According to the 2021 Global Fintech Rankings, identifies emerging hubs, FinTech companies and trends. The Index algorithm ranks the fintech ecosystems of more than 264 cities across 83 countries incorporating data from the fintech data company’s own records and collated and verified by its Global Partnership Network, including other investment and fund platforms and 60+ fintech associations globally.

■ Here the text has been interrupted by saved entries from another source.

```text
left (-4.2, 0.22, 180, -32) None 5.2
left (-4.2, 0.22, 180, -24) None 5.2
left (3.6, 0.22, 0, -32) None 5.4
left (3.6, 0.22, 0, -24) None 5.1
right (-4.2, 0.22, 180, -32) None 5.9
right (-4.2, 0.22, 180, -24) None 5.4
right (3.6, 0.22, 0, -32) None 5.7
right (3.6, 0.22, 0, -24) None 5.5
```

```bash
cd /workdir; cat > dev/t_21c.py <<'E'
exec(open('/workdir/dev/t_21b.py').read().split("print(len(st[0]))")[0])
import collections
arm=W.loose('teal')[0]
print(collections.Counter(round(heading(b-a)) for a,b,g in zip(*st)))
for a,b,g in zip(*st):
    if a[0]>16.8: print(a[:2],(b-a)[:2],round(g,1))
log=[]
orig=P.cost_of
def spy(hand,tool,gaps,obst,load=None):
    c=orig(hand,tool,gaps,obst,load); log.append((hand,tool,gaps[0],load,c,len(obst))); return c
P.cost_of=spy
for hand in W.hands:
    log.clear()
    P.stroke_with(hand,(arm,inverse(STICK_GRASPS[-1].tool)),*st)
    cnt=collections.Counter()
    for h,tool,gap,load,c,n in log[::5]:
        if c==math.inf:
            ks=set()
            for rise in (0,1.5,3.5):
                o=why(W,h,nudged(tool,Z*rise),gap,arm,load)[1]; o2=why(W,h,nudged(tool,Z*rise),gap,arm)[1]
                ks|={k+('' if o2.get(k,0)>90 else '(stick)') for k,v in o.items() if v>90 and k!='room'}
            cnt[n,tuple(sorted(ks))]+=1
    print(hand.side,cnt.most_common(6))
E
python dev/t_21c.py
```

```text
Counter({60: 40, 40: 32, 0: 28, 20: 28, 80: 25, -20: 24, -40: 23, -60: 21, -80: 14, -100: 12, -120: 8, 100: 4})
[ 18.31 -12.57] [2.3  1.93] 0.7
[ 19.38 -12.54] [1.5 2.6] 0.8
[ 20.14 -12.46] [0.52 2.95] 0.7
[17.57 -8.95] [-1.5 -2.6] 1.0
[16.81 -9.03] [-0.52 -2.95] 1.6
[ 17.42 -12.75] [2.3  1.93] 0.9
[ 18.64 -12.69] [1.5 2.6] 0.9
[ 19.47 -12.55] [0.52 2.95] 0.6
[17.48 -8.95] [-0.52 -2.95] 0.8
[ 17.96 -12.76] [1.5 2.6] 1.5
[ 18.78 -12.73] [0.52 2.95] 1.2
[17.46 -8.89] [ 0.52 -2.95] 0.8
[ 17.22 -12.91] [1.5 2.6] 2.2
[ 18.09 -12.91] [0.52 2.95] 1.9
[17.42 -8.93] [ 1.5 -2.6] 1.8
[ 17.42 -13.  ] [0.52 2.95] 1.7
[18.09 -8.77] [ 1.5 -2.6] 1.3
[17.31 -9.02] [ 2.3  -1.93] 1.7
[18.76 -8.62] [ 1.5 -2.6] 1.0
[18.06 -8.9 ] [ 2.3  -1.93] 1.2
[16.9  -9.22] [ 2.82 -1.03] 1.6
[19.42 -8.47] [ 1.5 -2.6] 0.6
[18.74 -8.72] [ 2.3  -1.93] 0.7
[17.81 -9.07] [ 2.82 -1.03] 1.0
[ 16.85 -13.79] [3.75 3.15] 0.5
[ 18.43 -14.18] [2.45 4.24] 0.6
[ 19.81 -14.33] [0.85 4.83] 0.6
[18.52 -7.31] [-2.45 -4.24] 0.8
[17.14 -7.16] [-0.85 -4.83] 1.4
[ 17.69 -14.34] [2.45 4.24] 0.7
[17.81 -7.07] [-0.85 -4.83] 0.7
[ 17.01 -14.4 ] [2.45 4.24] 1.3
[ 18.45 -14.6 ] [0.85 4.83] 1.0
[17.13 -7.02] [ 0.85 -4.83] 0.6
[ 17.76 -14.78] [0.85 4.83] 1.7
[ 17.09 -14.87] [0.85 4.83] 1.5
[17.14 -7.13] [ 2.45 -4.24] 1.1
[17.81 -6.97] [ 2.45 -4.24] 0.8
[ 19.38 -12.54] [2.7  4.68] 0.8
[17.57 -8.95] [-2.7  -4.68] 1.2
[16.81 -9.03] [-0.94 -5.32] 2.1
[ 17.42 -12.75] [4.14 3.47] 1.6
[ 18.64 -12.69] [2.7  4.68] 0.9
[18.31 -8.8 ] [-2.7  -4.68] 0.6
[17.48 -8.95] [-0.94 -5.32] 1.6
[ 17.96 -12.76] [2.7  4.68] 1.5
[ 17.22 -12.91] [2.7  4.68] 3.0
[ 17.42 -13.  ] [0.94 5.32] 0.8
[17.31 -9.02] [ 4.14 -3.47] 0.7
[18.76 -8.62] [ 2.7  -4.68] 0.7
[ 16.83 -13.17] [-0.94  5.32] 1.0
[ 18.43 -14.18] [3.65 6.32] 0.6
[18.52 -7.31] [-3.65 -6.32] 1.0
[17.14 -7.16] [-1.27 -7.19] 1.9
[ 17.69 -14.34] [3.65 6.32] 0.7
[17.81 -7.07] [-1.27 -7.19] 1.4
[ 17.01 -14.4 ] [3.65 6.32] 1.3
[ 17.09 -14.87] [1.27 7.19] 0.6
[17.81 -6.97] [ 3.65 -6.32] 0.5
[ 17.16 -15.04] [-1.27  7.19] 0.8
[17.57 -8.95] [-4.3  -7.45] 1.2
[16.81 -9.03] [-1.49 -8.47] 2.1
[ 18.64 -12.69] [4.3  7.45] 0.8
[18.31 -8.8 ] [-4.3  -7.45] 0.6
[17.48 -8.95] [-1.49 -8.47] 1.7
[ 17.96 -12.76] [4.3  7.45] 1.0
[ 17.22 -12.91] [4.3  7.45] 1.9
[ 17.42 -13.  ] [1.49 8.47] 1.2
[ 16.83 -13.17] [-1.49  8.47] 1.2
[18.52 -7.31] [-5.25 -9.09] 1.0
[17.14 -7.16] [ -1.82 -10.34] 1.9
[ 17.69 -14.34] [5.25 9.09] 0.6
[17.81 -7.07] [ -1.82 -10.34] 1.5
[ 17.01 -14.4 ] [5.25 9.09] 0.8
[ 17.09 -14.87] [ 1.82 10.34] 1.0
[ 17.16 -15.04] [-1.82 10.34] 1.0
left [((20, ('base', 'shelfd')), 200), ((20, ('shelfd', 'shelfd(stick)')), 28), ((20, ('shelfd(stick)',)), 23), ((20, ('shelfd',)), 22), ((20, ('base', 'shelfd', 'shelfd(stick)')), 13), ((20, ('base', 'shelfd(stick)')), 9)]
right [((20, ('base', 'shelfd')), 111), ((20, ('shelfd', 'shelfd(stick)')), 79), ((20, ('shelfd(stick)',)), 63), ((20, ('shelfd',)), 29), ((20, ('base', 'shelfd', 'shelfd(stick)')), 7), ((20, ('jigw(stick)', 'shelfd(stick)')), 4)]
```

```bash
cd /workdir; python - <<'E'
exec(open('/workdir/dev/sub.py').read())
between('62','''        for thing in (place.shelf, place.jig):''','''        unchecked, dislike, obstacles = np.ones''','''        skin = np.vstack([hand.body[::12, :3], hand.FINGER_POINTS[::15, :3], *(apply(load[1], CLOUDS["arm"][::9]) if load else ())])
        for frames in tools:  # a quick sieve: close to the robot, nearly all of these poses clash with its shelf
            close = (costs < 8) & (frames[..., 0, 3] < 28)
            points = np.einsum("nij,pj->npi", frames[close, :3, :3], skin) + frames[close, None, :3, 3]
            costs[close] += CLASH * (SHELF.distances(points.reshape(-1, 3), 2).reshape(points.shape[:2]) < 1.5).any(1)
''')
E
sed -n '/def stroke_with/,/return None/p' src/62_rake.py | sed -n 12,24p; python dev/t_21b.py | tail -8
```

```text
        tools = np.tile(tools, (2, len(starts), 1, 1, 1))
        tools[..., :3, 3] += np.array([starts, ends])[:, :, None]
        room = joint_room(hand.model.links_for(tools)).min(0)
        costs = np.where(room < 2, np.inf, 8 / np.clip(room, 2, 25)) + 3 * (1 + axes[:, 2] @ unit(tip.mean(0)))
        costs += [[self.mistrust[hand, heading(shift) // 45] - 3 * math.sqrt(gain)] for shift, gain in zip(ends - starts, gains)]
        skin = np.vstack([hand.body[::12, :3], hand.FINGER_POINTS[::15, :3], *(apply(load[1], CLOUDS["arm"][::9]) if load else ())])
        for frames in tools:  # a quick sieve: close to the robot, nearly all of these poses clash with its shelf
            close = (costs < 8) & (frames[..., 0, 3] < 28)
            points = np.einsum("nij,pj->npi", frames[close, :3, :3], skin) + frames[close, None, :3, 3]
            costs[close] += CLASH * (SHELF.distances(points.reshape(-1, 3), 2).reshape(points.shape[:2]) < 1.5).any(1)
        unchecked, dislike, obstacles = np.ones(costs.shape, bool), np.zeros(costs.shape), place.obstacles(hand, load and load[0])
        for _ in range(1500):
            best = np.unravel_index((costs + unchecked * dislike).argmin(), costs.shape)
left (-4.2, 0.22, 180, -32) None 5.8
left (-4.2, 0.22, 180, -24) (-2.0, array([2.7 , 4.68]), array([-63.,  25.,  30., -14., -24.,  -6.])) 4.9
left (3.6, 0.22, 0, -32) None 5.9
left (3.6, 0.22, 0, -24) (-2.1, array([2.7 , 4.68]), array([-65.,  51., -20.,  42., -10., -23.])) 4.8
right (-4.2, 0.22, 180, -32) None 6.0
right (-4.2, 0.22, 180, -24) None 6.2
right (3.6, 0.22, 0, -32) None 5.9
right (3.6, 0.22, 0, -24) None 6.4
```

The index was first published in 2019 and has seen a huge uptake by the fintech industry.

“New Zealand has performed remarkably well in this year’s Global Fintech Rankings, shooting up 15 places in the global rankings to now sit at number 30 worldwide,” says general manager A/NZ of a cloud banking platform.

“New Zealand is clearly punching above its weight in terms of fintech innovation, and these results show us that the COVID-19 pandemic didn’t hamper the industry in any way in fact it has accelerated the acceptance and adoption of digital banking technologies across the board,” he then added.

New Zealand’s FinTech ecosystem is thriving, and companies are currently looking forward to seeing how the country’s innovative fintech players continue to disrupt traditional financial services.

The open banking service, which launched the first application programming interface (API) standards tied to account data and payment initiations, is basically the reason for New Zealand’s expanding FinTech ecosystem. The move comes after a pilot launched last year involving several stakeholders in the industry. The overarching approach has been to bring API standards to bear so that financial firms can speed the time it takes to bring new products and services to market.

The overarching approach has been to bring API standards to bear so that financial firms can speed the time it takes to bring new products and services to market.

The Chief Executive of the programming company said, “These open payments-related standards will be used as an important building block for new innovation, which can benefit all Kiwis. It is mentioned that open banking is expected to boost New Zealand’s financial technology sector. The government is keeping a close eye on its progress, claiming that COVID-19 has slowed its development. However, the pandemic may open new opportunities for the expanding sector.

With more FinTech companies being founded in a greater range of locales, from sub-Saharan Africa to the digital currency launched in the Bahamas, the needs of specific populations are being served by people from those areas. In total, of the 83 countries in the rankings this year, more than 20% are new entrants. In short, emerging markets and digitally savvy but underbanked populations continue to be sources of FinTech innovation.

Businesses, on the other hand, are investing in FinTech software to ensure efficient financial management. Similarly, they use economic forecasts to make financing and investment decisions.